Итак, пластинка была принята, еще некоторое время — около полугода — лежала без движения (ведь ее не было в плане), а потом в каком-то квартале было недовыполнение, ее пустили в производство, и она вышла летом 1976 года[10].

Но первоначальный ее тираж был определен тиражной комиссией в… 800 экземпляров.

В эти дни как раз шел очередной съезд писателей, и пластинка Окуджавы среди других была там в киоске. Ее мгновенно расхватали, многим не досталось, в Студию стали звонить видные писатели, и там, несколько удивляясь этому повышенному интересу, дали дополнительный тираж в 17 000.

Причем это было сделано в один-два дня — ведь пластинка печатается с готовых матриц очень быстро, как газета.

Но и этого тиража не хватило, он ушел как вода в песок. Самому Окуджаве с трудом удалось купить коробку пластинок, он бульшую ее часть тут же на съезде раздарил и, лишь придя домой, обнаружил, что в конверты с его портретом была вложена… пластинка с песнями Лазарева. То есть уже где-то в технологической цепочке кто-то произвел подмену, ибо даже сотрудникам фирмы и завода получить пластинку Окуджавы было непросто.

Тираж был удвоен, утроен, перевалил за сто тысяч, а пластинка всё еще оставалась дефицитом. Во всяком случае я никак не мог купить для себя и своих друзей достаточного количества.

И вот уже осенью, выходя из арбатского метро, я вижу девушку с пластинкой Окуджавы в руках, потом каких-то ребят…

— Где купили, в Военторге? (А там почему-то чаще всего появлялись эти пластинки.)

— Нет, на Большом Арбате, в «Мелодии».

Я бегу в этот магазин, и мне навстречу всё чаще попадаются люди с этой пластинкой в руках, я уже в полной уверенности, что опоздал, уже расхватали, вбегаю в магазин и вижу, что успел и даже особой очереди нет, так как пластинка продается одновременно в трех отделах: литературном, эстрадном и народной музыки: все три отдела имеют основания ее продавать!

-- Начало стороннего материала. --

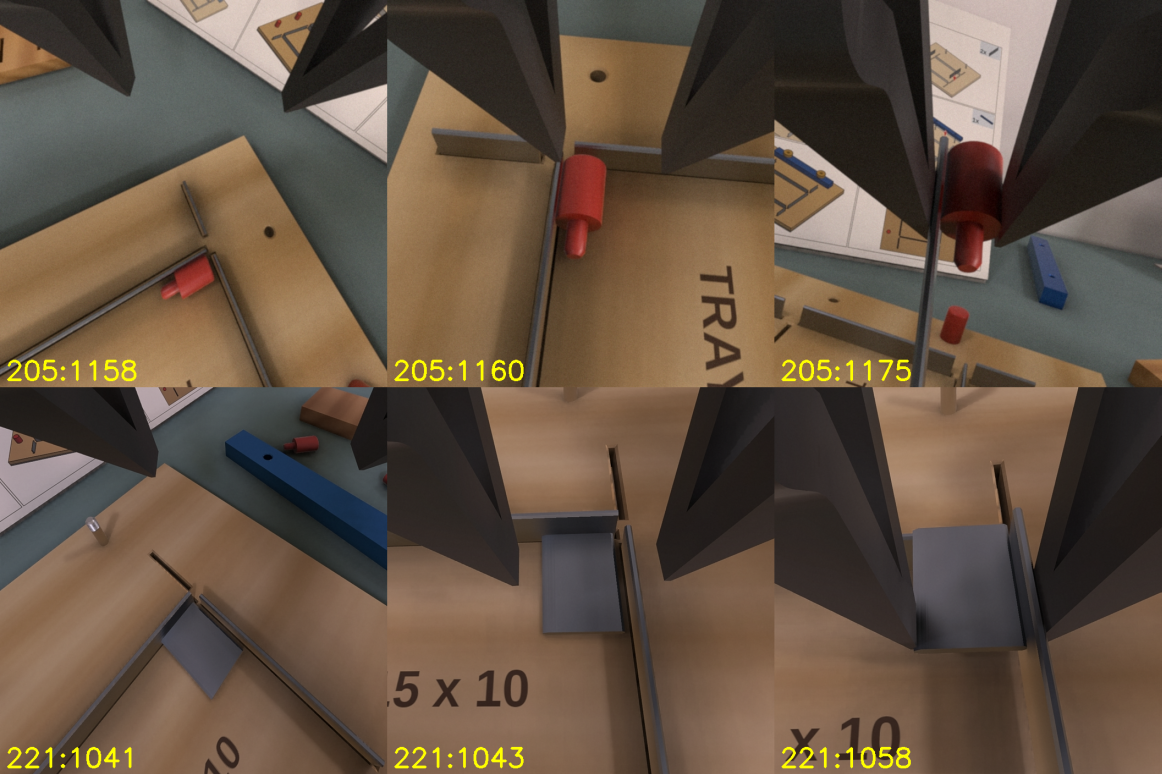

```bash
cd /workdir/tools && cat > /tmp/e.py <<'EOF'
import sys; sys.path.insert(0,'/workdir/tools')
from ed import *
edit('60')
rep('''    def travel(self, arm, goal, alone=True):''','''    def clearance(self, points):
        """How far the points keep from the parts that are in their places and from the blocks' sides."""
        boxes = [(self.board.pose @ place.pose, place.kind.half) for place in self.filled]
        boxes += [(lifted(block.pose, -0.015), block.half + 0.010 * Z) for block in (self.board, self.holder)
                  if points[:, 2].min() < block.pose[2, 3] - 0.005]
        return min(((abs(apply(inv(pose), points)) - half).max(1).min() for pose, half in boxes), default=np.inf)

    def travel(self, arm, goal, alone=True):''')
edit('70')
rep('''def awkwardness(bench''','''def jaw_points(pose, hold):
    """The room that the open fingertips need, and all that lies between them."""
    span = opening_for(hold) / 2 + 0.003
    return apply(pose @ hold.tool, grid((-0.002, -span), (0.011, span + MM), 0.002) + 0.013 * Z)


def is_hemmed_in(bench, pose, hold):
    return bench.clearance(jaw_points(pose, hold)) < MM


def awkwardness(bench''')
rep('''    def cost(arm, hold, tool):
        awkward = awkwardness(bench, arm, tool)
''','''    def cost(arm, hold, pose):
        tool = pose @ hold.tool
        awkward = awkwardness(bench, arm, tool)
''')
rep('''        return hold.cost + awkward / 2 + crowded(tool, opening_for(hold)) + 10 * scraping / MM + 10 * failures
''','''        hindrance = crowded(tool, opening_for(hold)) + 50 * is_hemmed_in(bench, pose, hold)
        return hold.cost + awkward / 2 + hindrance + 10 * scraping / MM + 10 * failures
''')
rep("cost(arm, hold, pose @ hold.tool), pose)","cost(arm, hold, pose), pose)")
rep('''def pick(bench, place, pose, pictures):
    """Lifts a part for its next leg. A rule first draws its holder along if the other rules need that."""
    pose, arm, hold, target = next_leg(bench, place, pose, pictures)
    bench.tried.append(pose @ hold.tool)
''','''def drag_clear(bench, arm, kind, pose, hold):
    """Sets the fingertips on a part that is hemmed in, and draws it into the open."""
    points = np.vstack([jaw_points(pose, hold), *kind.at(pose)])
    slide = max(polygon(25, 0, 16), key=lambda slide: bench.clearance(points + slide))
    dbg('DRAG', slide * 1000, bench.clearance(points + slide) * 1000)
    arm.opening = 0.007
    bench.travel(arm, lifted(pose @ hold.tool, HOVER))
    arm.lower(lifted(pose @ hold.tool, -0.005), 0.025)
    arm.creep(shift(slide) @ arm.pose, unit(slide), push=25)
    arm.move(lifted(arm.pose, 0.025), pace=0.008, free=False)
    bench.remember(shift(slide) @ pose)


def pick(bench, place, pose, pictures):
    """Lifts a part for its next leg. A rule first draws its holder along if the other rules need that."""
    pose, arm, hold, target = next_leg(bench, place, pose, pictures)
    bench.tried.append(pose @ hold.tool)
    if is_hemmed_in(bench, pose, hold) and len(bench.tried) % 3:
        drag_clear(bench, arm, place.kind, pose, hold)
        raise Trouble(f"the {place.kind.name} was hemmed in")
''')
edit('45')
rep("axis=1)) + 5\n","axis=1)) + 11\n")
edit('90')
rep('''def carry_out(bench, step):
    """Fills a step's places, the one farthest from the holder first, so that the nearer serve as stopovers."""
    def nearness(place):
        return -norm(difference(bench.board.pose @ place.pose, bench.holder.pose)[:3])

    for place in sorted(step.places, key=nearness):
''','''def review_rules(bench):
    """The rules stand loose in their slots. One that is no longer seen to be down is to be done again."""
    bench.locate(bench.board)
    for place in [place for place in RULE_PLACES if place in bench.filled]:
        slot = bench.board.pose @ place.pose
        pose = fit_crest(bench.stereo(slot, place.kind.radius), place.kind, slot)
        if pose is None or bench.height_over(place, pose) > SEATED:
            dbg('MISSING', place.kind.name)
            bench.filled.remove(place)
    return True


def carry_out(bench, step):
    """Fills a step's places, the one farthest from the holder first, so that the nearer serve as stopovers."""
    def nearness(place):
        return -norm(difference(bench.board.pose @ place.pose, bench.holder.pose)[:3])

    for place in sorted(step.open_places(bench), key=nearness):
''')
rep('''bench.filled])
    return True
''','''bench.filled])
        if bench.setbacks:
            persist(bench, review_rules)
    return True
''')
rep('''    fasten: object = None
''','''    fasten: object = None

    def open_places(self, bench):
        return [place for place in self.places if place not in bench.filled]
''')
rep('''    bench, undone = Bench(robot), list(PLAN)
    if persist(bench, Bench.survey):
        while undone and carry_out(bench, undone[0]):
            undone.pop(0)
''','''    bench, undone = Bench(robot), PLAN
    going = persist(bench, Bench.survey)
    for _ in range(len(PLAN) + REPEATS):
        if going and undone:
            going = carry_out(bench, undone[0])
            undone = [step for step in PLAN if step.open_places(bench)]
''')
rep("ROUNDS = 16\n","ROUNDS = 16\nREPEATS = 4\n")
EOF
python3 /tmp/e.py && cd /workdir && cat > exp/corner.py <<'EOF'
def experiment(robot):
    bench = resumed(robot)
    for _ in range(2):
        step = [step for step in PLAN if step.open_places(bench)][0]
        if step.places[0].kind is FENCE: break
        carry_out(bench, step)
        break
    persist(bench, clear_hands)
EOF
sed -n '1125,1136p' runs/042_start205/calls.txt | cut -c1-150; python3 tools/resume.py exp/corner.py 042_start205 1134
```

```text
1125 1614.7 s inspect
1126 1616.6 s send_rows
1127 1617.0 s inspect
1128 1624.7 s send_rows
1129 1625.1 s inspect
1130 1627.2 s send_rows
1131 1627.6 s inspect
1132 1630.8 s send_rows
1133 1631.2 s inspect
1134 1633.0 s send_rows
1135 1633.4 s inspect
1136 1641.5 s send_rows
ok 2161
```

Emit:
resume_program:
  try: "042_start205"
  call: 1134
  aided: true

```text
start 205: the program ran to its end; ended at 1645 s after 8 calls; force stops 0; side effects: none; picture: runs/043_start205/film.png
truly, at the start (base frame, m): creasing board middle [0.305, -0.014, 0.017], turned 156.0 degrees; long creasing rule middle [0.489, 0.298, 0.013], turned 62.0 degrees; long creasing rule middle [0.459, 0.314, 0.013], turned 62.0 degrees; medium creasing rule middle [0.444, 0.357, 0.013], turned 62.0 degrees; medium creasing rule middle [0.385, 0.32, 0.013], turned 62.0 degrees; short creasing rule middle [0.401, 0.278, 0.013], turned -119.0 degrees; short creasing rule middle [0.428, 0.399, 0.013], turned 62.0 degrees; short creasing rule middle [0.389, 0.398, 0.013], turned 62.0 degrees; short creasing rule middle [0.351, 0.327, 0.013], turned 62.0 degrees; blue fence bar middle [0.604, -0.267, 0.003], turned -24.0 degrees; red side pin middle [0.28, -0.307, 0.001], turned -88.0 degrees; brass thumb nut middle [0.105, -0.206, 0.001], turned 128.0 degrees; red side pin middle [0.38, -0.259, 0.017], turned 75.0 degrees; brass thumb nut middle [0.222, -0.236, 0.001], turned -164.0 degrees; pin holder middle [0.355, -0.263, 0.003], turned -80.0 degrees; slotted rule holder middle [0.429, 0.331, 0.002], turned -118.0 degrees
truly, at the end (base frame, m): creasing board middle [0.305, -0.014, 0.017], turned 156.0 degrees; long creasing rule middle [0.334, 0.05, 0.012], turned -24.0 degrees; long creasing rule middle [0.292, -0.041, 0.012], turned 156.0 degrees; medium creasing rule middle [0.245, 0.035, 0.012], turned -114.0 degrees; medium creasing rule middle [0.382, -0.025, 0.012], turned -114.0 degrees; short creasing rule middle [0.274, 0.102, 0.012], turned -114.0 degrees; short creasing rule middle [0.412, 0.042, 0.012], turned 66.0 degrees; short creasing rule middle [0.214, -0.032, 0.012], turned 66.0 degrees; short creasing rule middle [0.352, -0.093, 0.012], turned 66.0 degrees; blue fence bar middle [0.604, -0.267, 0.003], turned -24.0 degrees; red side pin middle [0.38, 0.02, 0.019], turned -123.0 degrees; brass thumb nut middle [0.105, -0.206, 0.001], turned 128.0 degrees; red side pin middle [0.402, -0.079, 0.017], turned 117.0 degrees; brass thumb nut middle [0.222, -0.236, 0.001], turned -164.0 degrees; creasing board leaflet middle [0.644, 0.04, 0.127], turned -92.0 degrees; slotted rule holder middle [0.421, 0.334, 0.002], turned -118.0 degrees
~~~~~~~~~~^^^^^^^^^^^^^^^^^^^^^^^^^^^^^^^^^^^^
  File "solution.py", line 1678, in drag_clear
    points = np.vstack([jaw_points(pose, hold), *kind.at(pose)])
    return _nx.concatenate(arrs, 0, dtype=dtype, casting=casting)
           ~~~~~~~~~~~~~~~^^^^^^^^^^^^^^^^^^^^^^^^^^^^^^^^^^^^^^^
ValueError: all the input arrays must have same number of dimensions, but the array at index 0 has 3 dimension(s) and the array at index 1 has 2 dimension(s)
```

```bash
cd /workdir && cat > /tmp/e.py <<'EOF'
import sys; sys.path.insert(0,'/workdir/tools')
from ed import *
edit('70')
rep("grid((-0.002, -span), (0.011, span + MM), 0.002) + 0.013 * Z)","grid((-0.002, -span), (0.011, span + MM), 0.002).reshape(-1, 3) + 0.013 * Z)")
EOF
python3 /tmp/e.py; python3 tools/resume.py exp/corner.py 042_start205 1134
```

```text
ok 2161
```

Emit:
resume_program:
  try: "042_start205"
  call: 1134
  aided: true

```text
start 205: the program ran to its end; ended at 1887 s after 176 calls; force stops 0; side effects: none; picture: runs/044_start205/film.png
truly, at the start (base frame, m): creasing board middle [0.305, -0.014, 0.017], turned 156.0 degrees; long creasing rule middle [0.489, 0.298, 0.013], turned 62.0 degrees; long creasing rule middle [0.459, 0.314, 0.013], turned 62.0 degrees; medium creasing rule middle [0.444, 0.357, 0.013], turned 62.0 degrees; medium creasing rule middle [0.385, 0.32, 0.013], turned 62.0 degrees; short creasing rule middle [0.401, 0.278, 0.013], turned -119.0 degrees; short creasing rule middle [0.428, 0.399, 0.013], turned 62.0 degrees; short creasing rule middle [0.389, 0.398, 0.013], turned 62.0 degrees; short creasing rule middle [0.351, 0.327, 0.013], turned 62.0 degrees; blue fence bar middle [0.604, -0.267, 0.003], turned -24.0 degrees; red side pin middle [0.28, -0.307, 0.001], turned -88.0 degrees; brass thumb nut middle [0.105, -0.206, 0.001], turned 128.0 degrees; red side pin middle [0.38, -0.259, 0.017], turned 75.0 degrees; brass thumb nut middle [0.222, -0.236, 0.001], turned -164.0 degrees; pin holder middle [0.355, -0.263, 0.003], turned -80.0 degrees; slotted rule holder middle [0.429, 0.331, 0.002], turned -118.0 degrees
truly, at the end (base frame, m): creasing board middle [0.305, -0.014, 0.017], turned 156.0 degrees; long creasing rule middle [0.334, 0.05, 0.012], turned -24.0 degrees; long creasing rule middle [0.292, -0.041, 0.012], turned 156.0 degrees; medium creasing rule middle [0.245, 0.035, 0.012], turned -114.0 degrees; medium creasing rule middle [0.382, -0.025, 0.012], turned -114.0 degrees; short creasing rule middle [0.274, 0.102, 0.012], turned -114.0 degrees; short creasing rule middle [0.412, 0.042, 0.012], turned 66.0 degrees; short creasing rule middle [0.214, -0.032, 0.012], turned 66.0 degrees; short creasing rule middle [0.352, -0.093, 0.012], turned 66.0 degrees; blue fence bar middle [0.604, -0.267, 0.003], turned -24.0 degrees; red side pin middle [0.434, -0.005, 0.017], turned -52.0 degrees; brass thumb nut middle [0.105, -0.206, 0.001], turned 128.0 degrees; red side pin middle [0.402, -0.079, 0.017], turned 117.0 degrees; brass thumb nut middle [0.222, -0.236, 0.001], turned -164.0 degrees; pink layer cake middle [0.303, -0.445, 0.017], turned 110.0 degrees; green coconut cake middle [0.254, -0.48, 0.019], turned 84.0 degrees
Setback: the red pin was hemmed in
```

На обоих этажах работают кассы, очередь идет быстро и у касс, и у прилавков — как к газетному киоску: берут и тут же отходят, берут и отходят, никто других пластинок и не спрашивает и не покупает.

Я уж не помню, сколько тогда купил — десять или пятнадцать (а давали столько, сколько спросишь, и редко кто брал меньше трех или пяти). Вышел на улицу. На крыльце, широком бетонном, мрачно толпились перекупщики с раздувшимися портфелями. Они вмиг потеряли крупный заработок (еще вчера-позавчера пластинка Окуджавы шла здесь по червонцу), а из дверей всё выходили люди с пластинками, и так как оберточная бумага уже давно кончилась, они несли пластинки незавернутыми, и на всех были эти крупные портреты Окуджавы. Люди расходились вправо и влево по Большому Арбату, и это выглядело почти как какая-то демонстрация, когда каждый пятый или десятый несет портрет одного и того же человека. Я думал, что если бы когда-нибудь мне сказали, что доживу до такого вечера, ни за что бы не поверил. Такое могло только присниться. Я закурил и медленно пошел в сторону Садового кольца. Справа и слева меня обгоняли люди с этими портретами, и у них спрашивали: «Где купили?»

Итак, пластинка вышла и разошлась, в какой-то мере восполнив тот пробел, который образовался в последние годы, когда Окуджава стал выступать всё реже (а были годы, когда он не выступал совсем).

Потом, в восьмидесятых — девяностых годах, будет еще много пластинок, вечеров, дисков, студийных и домашних записей, концертов, поездок, бесед, интервью, телепередач…

Завидую я будущим звукоархивистам: они услышат еще множество вариантов исполнения той или иной песни, услышат многие воспоминания современников Булата, счастливых и гордых уже тем, что они были его современниками. И когда все эти записи будут собраны в одном месте, например в переделкинском музее Окуджавы, или в Клубе друзей Булата, или в том Культурном центре, что сейчас строится на Арбате, или в Интернете, или… Кто знает, как будет подобная техника называться лет через сто?..

Думаю, общее звучание этой коллекции будет исчисляться сотнями часов. И надеюсь, что хотя бы для некоторых наших отдаленных потомков эти записи всё еще будут интересны. А если нет — то мне их очень жаль, этих потомков.